Publishers Weekly - Publisher's Weekly
Ending with an entry written 12 days before his 1989 death at age 60, the diaries of the late environmentalist and novelist (The Monkeywrench Gang) are adolescent in spirit, with all the virtues and vices that word implies. Abbey is capable of startling self-righteousness; his fulminations against writers he considers second-rate seem to be motivated as much by jealousy as by genuine bewilderment at his rivals' success. Yet such moments are cut with welcome self-mockery: He calls himself ``E. Abbey, famous unknown author.'' Though he traveled over the world, he finds his spiritual home in the American Southwest, and some of his most moving writing here pays lush homage to the austere landscape or lashes out at those poised to destroy it. Abbey the lover is as vocal as the moralist: exuberantly priapic tributes to one woman after another fill these pages. Petersen, a freelance writer and environmentalist, was a longtime friend of ``Cactus Ed.'' Illustrated with Abbey's drawings. (Nov.)
Library Journal
Notorious writer Abbey (The Monkeywrench Gang, Desert Solitaire) kept a journal from the age of 19 until a few days before his death in 1989. Selected and edited by friend and environmental writer Petersen, the entries included here give valuable insight into an incredibly complex man. Beginning in Europe and skipping around the desert Southwest, the journals follow the enigmatic, opinionated Abbey as he creates many enemies and legion of fans over the course of a lifetime. Credited with originating the concept of eco-terrorism in defense of his beloved Western wilderness, Abbey emerges as a misunderstood loner who needed a delicate balance of companionship and freedom to exist. Highlights include candid thoughts on his peers, ongoing feuds with reviewers, and original drawings by Abbey himself. Petersen adds helpful insights and bracketed comments. Essential for all nature, regional, and literary biography collections.-Tim Markus, Evergreen State Coll. Lib., Olympia, Wash.

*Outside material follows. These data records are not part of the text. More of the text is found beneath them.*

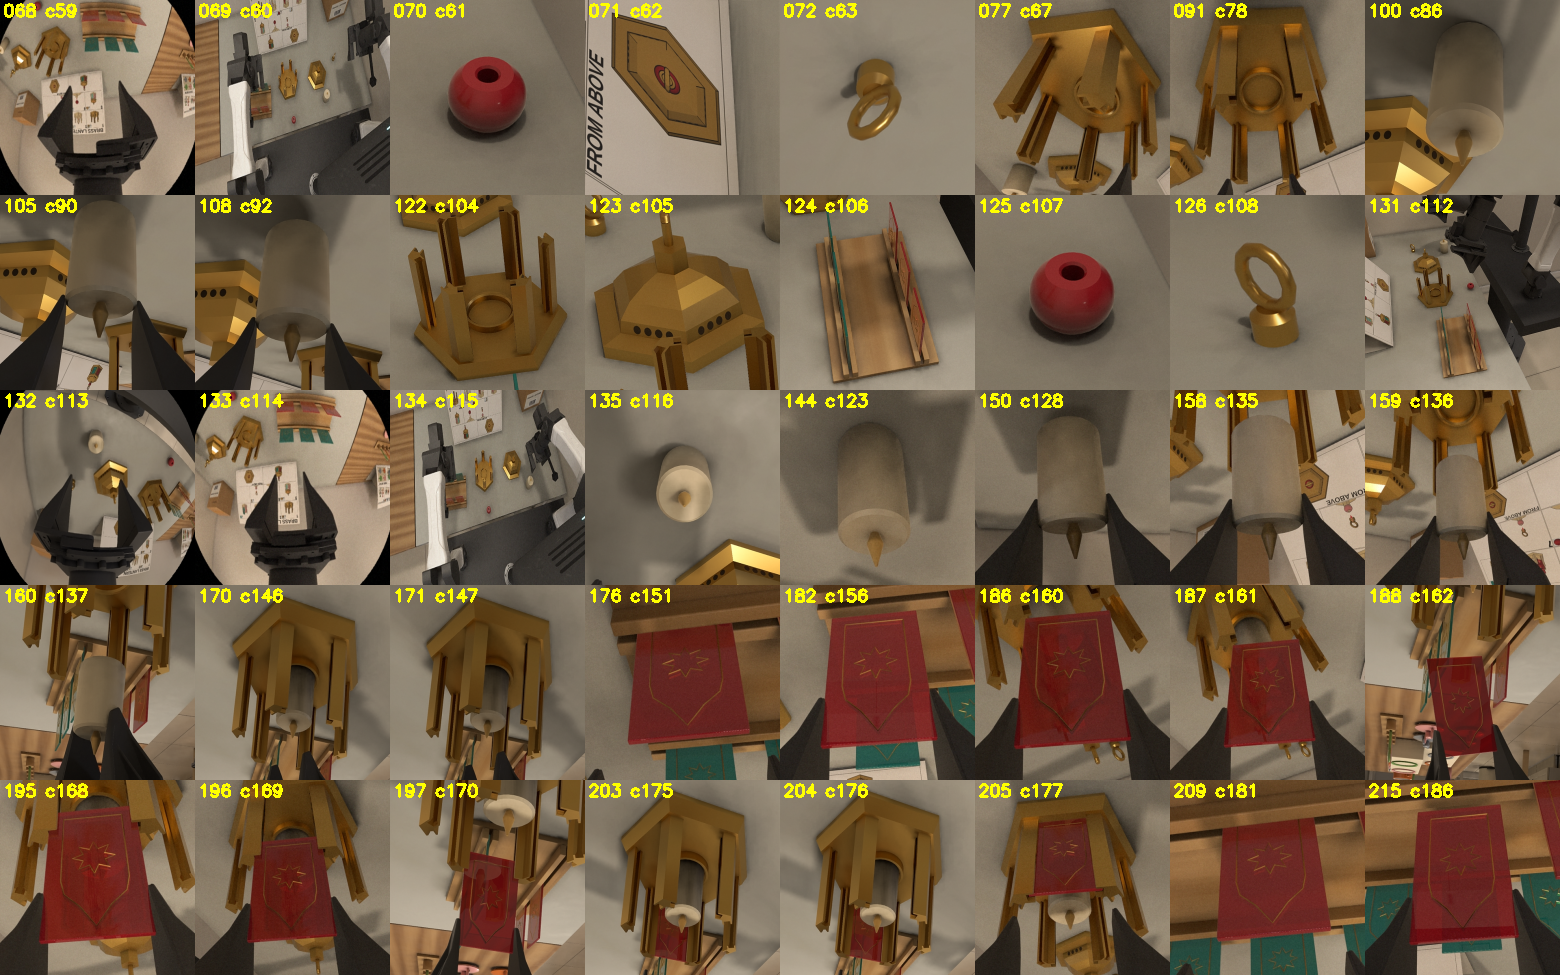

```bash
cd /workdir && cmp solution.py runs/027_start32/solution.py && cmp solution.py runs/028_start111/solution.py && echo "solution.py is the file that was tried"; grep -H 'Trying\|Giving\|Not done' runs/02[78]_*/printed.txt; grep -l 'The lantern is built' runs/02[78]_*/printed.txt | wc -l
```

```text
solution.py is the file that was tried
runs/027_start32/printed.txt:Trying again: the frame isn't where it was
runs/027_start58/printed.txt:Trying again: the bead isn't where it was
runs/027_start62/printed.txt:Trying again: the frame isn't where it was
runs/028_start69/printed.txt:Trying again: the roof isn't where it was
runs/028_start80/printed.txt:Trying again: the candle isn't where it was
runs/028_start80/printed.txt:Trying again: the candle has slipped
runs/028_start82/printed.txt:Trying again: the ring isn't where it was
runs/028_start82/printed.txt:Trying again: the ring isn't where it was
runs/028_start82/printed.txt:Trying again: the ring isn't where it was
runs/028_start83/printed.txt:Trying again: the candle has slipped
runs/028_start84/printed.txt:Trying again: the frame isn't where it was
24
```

Abbey's longtime friend David Petersen has selected the best from among the seminal eco-radical's 20 volumes of previously unpublished journals, illustrated with Abbey's own sketches. Annotation c. Book News, Inc., Portland, OR (
Roland Wulbert
Beatnik turned major American essayist, ecologist in advance of the modern ecological movement, anarchist "in favor of settling the African problem by violent revolution, if at all possible," and self-proclaimed Communist, Abbey is both compelling and infuriating, more so in his essays than the fiction he considered his serious work. His journals show that he didn't so much find a voice as mature the one he always had. He gradually replaces his schematic ideas for novels, which inundated him, with observations and narratives. He lusts after anything in skirts, marries one woman after another, is ebullient at the birth of his first child, more reserved about the second. He responds insightfully to some of his colleagues--he was the first on his block to praise Allen Ginsberg--invidiously to others: "John Irving on the cover of "Time" (September '81). That magazine never fails to bestow its blessings on the mediocre." A must for every library with serious holdings in the literature of the Southwest; others may find perhaps too much juvenilia in it. Then again, it's Ed Abbey.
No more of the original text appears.